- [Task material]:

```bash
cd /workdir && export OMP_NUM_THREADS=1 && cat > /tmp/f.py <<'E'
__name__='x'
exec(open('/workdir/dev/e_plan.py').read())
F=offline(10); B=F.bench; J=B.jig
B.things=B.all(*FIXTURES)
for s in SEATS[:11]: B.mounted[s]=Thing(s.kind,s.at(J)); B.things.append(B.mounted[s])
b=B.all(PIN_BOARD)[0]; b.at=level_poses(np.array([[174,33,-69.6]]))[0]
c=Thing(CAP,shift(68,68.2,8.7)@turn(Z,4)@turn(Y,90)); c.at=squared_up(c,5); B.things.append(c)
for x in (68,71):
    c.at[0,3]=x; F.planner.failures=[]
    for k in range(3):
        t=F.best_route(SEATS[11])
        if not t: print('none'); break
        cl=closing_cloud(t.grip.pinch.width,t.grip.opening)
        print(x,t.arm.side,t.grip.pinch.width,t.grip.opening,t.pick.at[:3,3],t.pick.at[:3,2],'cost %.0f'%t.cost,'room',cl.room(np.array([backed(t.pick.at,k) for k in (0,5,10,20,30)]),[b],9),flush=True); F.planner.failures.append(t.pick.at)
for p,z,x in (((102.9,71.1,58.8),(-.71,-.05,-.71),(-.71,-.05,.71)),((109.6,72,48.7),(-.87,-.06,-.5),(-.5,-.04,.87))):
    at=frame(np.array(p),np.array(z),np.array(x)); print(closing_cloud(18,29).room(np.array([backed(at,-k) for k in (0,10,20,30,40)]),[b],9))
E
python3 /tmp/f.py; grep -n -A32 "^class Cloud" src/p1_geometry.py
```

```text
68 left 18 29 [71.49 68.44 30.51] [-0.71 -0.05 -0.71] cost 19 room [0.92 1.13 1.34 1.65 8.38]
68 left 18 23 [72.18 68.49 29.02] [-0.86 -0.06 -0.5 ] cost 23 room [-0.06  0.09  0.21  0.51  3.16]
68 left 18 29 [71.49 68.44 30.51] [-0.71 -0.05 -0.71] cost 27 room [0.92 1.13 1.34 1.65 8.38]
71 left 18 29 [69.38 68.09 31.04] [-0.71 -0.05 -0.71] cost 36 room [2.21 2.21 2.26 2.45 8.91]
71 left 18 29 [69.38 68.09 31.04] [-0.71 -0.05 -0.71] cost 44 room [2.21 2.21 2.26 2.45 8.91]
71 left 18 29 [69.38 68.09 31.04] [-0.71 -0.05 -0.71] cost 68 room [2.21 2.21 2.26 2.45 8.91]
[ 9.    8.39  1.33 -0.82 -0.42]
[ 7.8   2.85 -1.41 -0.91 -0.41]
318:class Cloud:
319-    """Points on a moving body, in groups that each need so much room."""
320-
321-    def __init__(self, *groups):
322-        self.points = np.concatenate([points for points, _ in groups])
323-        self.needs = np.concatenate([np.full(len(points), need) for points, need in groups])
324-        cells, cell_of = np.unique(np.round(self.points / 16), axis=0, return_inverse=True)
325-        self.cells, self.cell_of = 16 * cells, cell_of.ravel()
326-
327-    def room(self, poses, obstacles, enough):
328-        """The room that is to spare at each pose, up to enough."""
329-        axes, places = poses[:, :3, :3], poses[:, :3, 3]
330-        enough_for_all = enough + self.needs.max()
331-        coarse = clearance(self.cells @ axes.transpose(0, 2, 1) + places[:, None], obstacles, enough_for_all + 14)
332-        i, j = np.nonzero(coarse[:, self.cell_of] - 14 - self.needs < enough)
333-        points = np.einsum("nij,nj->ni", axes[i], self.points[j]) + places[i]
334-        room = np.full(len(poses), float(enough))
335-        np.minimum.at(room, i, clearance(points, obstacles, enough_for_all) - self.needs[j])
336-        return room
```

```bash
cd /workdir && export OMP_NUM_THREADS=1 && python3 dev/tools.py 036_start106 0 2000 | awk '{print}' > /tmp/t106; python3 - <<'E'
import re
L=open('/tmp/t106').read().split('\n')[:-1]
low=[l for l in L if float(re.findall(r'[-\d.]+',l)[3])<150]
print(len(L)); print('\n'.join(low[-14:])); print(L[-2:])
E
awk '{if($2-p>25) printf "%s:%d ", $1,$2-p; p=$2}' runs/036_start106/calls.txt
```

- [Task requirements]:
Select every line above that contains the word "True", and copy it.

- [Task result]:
        print(x,t.arm.side,t.grip.pinch.width,t.grip.opening,t.pick.at[:3,3],t.pick.at[:3,2],'cost %.0f'%t.cost,'room',cl.room(np.array([backed(t.pick.at,k) for k in (0,5,10,20,30)]),[b],9),flush=True); F.planner.failures.append(t.pick.at)
324-        cells, cell_of = np.unique(np.round(self.points / 16), axis=0, return_inverse=True)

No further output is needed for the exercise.